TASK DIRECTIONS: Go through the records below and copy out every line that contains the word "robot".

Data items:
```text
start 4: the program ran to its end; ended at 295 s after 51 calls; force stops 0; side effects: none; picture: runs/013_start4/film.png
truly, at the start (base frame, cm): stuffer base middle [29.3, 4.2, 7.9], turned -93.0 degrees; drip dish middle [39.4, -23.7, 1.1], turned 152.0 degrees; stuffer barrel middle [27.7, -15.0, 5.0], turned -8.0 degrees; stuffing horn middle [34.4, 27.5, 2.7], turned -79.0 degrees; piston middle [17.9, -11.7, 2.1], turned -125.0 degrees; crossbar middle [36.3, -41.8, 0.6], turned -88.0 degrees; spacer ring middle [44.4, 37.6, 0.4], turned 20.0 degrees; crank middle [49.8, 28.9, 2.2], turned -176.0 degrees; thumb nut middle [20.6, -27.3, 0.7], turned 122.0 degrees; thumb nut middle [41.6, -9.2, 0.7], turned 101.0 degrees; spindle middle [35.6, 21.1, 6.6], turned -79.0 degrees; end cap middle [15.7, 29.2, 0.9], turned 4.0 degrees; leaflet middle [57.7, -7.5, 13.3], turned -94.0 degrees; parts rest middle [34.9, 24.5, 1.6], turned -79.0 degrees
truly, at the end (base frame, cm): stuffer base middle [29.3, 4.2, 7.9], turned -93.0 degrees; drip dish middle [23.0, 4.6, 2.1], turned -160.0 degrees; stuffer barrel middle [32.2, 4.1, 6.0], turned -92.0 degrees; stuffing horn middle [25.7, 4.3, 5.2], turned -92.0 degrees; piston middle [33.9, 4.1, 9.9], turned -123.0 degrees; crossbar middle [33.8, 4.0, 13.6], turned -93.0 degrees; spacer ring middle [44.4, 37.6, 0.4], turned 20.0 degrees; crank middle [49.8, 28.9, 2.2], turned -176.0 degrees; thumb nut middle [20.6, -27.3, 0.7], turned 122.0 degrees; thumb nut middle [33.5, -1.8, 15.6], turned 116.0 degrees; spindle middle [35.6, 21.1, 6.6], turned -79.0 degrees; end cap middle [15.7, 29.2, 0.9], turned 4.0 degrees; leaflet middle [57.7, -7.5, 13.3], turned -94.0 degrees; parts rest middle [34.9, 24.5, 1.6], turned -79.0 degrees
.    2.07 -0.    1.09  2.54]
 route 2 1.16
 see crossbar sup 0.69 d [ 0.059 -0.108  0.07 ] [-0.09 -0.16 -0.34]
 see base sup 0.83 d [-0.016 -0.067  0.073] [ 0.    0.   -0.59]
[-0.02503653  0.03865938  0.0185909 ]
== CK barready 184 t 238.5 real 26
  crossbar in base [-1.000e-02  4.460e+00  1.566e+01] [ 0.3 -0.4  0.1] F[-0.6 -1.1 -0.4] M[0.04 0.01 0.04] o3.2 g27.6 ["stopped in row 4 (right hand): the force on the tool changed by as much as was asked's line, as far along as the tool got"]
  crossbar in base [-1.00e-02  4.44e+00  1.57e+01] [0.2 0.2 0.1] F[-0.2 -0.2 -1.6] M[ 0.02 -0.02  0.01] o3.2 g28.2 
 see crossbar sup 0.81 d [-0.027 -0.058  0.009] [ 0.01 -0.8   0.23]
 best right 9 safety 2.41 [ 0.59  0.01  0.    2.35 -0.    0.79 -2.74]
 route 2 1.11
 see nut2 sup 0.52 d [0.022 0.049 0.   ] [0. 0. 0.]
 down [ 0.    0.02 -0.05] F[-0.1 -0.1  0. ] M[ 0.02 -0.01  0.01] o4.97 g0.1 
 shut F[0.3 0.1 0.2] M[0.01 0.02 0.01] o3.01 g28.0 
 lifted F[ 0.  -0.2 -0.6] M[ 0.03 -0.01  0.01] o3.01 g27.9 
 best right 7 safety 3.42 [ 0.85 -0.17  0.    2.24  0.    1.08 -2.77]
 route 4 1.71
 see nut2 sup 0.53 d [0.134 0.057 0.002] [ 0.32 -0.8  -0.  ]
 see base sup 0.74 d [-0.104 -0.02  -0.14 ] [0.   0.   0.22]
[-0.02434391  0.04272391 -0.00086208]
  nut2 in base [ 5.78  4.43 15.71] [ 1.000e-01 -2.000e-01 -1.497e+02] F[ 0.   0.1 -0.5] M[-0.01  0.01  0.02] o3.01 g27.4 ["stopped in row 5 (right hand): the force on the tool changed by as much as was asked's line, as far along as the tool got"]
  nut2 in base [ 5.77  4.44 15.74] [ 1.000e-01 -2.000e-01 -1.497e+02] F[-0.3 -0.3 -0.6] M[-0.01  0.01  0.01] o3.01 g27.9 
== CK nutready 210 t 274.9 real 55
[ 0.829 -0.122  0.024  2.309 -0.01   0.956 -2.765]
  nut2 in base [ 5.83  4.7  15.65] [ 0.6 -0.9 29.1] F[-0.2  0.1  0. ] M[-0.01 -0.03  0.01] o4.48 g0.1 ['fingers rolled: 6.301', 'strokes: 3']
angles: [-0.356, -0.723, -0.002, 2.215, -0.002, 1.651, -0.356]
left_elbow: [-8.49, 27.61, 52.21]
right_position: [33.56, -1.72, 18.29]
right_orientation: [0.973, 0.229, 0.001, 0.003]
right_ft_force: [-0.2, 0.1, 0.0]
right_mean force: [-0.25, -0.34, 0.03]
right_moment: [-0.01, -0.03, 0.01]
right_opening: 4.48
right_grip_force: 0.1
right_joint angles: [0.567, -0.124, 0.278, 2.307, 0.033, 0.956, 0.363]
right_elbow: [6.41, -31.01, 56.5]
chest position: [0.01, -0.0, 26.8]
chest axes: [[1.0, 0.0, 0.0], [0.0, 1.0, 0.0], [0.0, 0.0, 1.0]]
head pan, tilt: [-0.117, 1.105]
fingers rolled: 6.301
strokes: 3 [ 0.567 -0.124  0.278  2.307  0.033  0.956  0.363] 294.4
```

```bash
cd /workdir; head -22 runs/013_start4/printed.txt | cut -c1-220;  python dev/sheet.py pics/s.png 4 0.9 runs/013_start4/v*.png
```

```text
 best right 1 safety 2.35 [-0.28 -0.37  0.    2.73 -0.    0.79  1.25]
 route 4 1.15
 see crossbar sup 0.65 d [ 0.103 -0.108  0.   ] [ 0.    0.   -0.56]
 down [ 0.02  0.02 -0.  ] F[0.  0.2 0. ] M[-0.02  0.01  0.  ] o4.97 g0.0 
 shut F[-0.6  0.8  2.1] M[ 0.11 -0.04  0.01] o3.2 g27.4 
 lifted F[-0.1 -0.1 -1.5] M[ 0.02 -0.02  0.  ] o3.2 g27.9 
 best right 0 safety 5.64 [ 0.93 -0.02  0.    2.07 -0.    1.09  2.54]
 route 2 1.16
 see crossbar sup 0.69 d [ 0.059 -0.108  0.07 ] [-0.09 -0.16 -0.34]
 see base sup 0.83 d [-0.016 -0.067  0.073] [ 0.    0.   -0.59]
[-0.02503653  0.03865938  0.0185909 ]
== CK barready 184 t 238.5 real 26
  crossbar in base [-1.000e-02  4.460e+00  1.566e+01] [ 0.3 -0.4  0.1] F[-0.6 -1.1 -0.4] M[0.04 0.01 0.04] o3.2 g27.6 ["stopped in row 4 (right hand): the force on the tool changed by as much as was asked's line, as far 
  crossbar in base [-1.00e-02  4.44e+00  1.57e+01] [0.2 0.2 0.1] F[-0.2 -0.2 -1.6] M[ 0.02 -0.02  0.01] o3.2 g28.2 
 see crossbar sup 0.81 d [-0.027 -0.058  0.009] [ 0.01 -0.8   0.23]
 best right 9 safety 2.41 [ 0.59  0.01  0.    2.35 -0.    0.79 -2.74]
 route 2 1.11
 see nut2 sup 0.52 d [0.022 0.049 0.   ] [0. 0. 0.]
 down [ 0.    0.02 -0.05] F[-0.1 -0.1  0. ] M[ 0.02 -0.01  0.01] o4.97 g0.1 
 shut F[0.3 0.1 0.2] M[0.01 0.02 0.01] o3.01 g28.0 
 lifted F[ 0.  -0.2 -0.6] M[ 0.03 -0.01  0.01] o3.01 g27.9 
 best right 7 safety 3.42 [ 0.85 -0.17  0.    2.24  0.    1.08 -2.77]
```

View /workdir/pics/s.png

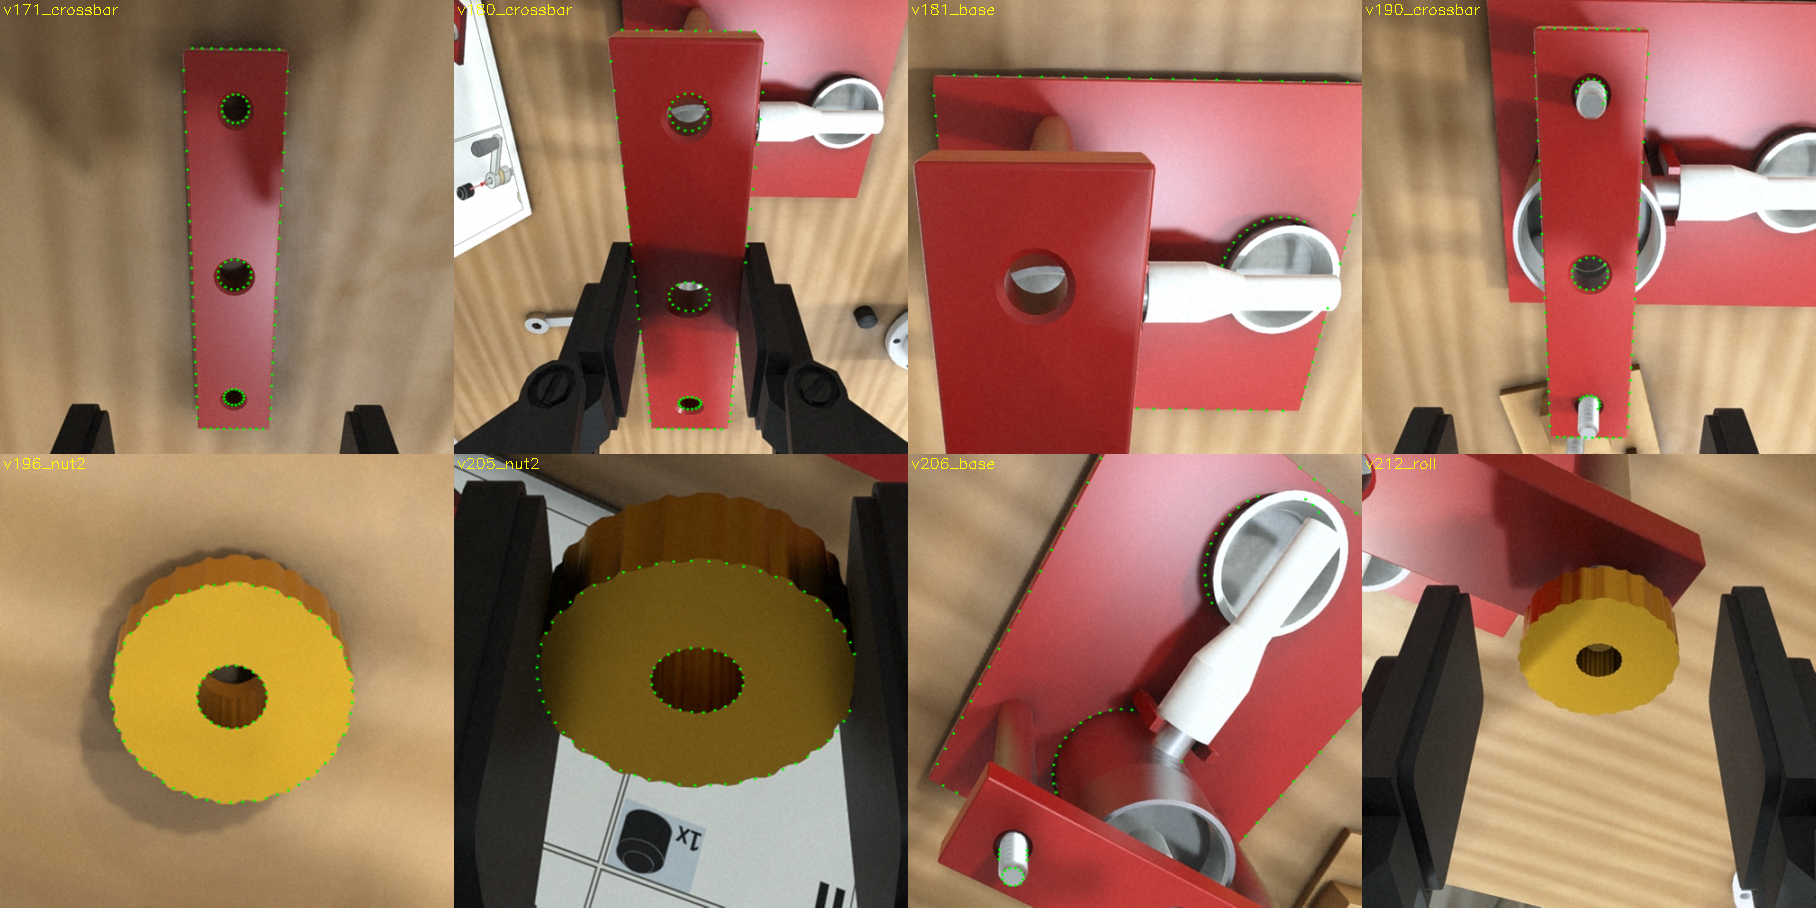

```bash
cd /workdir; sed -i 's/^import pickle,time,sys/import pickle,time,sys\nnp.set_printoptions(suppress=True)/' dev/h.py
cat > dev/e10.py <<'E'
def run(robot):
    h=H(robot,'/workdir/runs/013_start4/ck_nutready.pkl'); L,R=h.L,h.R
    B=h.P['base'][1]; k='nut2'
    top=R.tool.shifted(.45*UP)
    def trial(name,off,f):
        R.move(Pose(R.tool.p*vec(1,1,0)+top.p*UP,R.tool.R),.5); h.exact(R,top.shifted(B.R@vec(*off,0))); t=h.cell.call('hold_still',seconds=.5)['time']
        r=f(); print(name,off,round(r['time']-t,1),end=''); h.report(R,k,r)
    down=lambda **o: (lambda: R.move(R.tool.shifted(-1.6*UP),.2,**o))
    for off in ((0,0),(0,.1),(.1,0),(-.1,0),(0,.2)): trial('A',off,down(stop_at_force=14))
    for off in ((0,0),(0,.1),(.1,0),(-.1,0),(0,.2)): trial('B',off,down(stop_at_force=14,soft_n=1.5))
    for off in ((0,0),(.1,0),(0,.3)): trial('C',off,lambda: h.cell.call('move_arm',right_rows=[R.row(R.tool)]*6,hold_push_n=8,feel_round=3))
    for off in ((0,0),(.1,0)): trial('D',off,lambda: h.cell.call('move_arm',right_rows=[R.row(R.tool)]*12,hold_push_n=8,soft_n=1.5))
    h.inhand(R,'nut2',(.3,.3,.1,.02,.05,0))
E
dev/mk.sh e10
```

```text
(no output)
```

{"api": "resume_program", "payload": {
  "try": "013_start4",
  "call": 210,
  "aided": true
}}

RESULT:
def run(robot):
    h=H(robot,'/workdir/runs/013_start4/ck_nutready.pkl'); L,R=h.L,h.R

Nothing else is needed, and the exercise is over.